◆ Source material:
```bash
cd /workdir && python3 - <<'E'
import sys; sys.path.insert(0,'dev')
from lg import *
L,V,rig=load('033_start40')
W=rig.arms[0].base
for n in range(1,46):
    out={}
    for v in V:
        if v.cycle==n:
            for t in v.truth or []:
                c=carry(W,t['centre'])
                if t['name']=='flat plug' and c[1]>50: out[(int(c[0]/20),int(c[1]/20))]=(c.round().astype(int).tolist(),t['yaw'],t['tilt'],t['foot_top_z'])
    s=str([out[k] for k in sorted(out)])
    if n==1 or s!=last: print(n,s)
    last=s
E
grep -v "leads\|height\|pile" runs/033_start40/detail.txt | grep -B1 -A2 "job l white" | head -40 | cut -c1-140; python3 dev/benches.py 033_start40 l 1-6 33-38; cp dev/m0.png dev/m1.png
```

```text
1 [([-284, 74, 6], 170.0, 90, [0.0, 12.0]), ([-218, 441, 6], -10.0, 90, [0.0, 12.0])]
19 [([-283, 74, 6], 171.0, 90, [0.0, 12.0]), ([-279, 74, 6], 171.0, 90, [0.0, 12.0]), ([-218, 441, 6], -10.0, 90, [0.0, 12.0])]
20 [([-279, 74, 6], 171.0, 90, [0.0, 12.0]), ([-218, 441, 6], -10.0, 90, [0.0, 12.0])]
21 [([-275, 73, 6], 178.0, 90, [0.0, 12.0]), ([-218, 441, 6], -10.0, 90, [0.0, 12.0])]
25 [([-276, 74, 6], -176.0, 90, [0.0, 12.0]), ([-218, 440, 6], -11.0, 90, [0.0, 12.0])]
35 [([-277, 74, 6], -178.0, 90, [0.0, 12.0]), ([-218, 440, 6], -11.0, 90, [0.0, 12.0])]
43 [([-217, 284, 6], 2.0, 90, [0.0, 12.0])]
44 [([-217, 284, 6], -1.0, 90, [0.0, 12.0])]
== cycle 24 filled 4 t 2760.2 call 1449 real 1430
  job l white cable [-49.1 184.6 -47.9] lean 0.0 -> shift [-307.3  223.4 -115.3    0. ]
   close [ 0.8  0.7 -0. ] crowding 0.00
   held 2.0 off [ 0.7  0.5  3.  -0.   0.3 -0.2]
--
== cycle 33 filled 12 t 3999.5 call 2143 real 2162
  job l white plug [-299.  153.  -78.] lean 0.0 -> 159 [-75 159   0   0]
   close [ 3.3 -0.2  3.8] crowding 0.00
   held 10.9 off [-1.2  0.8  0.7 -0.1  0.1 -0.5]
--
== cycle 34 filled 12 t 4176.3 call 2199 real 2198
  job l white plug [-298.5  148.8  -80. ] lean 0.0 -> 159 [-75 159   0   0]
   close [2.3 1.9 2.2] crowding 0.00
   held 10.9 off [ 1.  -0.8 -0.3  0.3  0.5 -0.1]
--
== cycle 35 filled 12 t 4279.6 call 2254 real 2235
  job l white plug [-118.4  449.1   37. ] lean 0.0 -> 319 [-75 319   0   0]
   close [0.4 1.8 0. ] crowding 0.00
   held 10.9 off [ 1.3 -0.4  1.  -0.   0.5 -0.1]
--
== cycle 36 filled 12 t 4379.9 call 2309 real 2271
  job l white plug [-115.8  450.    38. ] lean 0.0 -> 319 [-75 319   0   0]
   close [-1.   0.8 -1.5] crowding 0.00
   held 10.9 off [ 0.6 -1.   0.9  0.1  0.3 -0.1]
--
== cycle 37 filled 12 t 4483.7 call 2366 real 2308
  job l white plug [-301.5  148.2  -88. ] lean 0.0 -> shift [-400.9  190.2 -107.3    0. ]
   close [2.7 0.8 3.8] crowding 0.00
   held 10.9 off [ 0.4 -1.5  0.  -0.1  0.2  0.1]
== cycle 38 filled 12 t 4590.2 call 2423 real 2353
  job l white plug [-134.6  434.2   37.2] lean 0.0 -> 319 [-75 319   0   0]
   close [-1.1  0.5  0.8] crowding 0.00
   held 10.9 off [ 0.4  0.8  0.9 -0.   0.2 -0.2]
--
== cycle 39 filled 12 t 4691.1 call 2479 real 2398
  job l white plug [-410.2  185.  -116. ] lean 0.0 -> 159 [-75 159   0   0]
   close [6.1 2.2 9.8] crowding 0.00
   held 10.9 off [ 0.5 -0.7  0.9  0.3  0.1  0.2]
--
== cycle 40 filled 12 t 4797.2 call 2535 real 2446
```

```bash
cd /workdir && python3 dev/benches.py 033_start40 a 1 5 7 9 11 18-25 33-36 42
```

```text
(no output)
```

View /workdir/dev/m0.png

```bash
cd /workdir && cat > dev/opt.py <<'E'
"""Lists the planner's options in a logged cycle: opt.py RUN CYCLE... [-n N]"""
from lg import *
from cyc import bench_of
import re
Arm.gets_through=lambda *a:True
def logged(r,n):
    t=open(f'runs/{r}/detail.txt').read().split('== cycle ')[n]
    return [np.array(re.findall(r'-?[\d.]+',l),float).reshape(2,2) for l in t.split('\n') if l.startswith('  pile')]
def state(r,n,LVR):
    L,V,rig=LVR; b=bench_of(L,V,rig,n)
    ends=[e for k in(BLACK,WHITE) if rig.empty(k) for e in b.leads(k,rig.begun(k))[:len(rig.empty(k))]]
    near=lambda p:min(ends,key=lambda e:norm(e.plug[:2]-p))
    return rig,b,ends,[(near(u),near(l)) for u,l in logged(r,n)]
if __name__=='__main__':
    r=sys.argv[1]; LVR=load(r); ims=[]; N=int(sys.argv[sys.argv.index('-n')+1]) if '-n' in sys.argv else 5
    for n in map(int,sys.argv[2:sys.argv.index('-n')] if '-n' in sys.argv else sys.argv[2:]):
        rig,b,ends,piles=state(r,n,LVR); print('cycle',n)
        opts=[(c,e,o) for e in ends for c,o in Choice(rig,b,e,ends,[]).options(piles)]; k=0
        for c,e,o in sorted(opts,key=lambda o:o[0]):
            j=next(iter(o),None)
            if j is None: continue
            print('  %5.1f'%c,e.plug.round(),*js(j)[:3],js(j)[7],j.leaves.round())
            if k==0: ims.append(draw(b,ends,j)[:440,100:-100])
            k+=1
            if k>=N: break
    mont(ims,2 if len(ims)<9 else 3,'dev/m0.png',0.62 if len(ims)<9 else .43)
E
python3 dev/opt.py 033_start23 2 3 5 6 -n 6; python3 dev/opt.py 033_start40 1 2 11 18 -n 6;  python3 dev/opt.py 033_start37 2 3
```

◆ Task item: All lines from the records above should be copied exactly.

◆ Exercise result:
```bash
cd /workdir && python3 - <<'E'
import sys; sys.path.insert(0,'dev')
from lg import *
L,V,rig=load('033_start40')
W=rig.arms[0].base
for n in range(1,46):
    out={}
    for v in V:
        if v.cycle==n:
            for t in v.truth or []:
                c=carry(W,t['centre'])
                if t['name']=='flat plug' and c[1]>50: out[(int(c[0]/20),int(c[1]/20))]=(c.round().astype(int).tolist(),t['yaw'],t['tilt'],t['foot_top_z'])
    s=str([out[k] for k in sorted(out)])
    if n==1 or s!=last: print(n,s)
    last=s
E
grep -v "leads\|height\|pile" runs/033_start40/detail.txt | grep -B1 -A2 "job l white" | head -40 | cut -c1-140; python3 dev/benches.py 033_start40 l 1-6 33-38; cp dev/m0.png dev/m1.png
```

```text
1 [([-284, 74, 6], 170.0, 90, [0.0, 12.0]), ([-218, 441, 6], -10.0, 90, [0.0, 12.0])]
19 [([-283, 74, 6], 171.0, 90, [0.0, 12.0]), ([-279, 74, 6], 171.0, 90, [0.0, 12.0]), ([-218, 441, 6], -10.0, 90, [0.0, 12.0])]
20 [([-279, 74, 6], 171.0, 90, [0.0, 12.0]), ([-218, 441, 6], -10.0, 90, [0.0, 12.0])]
21 [([-275, 73, 6], 178.0, 90, [0.0, 12.0]), ([-218, 441, 6], -10.0, 90, [0.0, 12.0])]
25 [([-276, 74, 6], -176.0, 90, [0.0, 12.0]), ([-218, 440, 6], -11.0, 90, [0.0, 12.0])]
35 [([-277, 74, 6], -178.0, 90, [0.0, 12.0]), ([-218, 440, 6], -11.0, 90, [0.0, 12.0])]
43 [([-217, 284, 6], 2.0, 90, [0.0, 12.0])]
44 [([-217, 284, 6], -1.0, 90, [0.0, 12.0])]
== cycle 24 filled 4 t 2760.2 call 1449 real 1430
  job l white cable [-49.1 184.6 -47.9] lean 0.0 -> shift [-307.3  223.4 -115.3    0. ]
   close [ 0.8  0.7 -0. ] crowding 0.00
   held 2.0 off [ 0.7  0.5  3.  -0.   0.3 -0.2]
--
== cycle 33 filled 12 t 3999.5 call 2143 real 2162
  job l white plug [-299.  153.  -78.] lean 0.0 -> 159 [-75 159   0   0]
   close [ 3.3 -0.2  3.8] crowding 0.00
   held 10.9 off [-1.2  0.8  0.7 -0.1  0.1 -0.5]
--
== cycle 34 filled 12 t 4176.3 call 2199 real 2198
  job l white plug [-298.5  148.8  -80. ] lean 0.0 -> 159 [-75 159   0   0]
   close [2.3 1.9 2.2] crowding 0.00
   held 10.9 off [ 1.  -0.8 -0.3  0.3  0.5 -0.1]
--
== cycle 35 filled 12 t 4279.6 call 2254 real 2235
  job l white plug [-118.4  449.1   37. ] lean 0.0 -> 319 [-75 319   0   0]
   close [0.4 1.8 0. ] crowding 0.00
   held 10.9 off [ 1.3 -0.4  1.  -0.   0.5 -0.1]
--
== cycle 36 filled 12 t 4379.9 call 2309 real 2271
  job l white plug [-115.8  450.    38. ] lean 0.0 -> 319 [-75 319   0   0]
   close [-1.   0.8 -1.5] crowding 0.00
   held 10.9 off [ 0.6 -1.   0.9  0.1  0.3 -0.1]
--
== cycle 37 filled 12 t 4483.7 call 2366 real 2308
  job l white plug [-301.5  148.2  -88. ] lean 0.0 -> shift [-400.9  190.2 -107.3    0. ]
   close [2.7 0.8 3.8] crowding 0.00
   held 10.9 off [ 0.4 -1.5  0.  -0.1  0.2  0.1]
== cycle 38 filled 12 t 4590.2 call 2423 real 2353
  job l white plug [-134.6  434.2   37.2] lean 0.0 -> 319 [-75 319   0   0]
   close [-1.1  0.5  0.8] crowding 0.00
   held 10.9 off [ 0.4  0.8  0.9 -0.   0.2 -0.2]
--
== cycle 39 filled 12 t 4691.1 call 2479 real 2398
  job l white plug [-410.2  185.  -116. ] lean 0.0 -> 159 [-75 159   0   0]
   close [6.1 2.2 9.8] crowding 0.00
   held 10.9 off [ 0.5 -0.7  0.9  0.3  0.1  0.2]
--
== cycle 40 filled 12 t 4797.2 call 2535 real 2446
```

```bash
cd /workdir && python3 dev/benches.py 033_start40 a 1 5 7 9 11 18-25 33-36 42
```

```text
(no output)
```

View /workdir/dev/m0.png

```bash
cd /workdir && cat > dev/opt.py <<'E'
"""Lists the planner's options in a logged cycle: opt.py RUN CYCLE... [-n N]"""
from lg import *
from cyc import bench_of
import re
Arm.gets_through=lambda *a:True
def logged(r,n):
    t=open(f'runs/{r}/detail.txt').read().split('== cycle ')[n]
    return [np.array(re.findall(r'-?[\d.]+',l),float).reshape(2,2) for l in t.split('\n') if l.startswith('  pile')]
def state(r,n,LVR):
    L,V,rig=LVR; b=bench_of(L,V,rig,n)
    ends=[e for k in(BLACK,WHITE) if rig.empty(k) for e in b.leads(k,rig.begun(k))[:len(rig.empty(k))]]
    near=lambda p:min(ends,key=lambda e:norm(e.plug[:2]-p))
    return rig,b,ends,[(near(u),near(l)) for u,l in logged(r,n)]
if __name__=='__main__':
    r=sys.argv[1]; LVR=load(r); ims=[]; N=int(sys.argv[sys.argv.index('-n')+1]) if '-n' in sys.argv else 5
    for n in map(int,sys.argv[2:sys.argv.index('-n')] if '-n' in sys.argv else sys.argv[2:]):
        rig,b,ends,piles=state(r,n,LVR); print('cycle',n)
        opts=[(c,e,o) for e in ends for c,o in Choice(rig,b,e,ends,[]).options(piles)]; k=0
        for c,e,o in sorted(opts,key=lambda o:o[0]):
            j=next(iter(o),None)
            if j is None: continue
            print('  %5.1f'%c,e.plug.round(),*js(j)[:3],js(j)[7],j.leaves.round())
            if k==0: ims.append(draw(b,ends,j)[:440,100:-100])
            k+=1
            if k>=N: break
    mont(ims,2 if len(ims)<9 else 3,'dev/m0.png',0.62 if len(ims)<9 else .43)
E
python3 dev/opt.py 033_start23 2 3 5 6 -n 6; python3 dev/opt.py 033_start40 1 2 11 18 -n 6;  python3 dev/opt.py 033_start37 2 3
```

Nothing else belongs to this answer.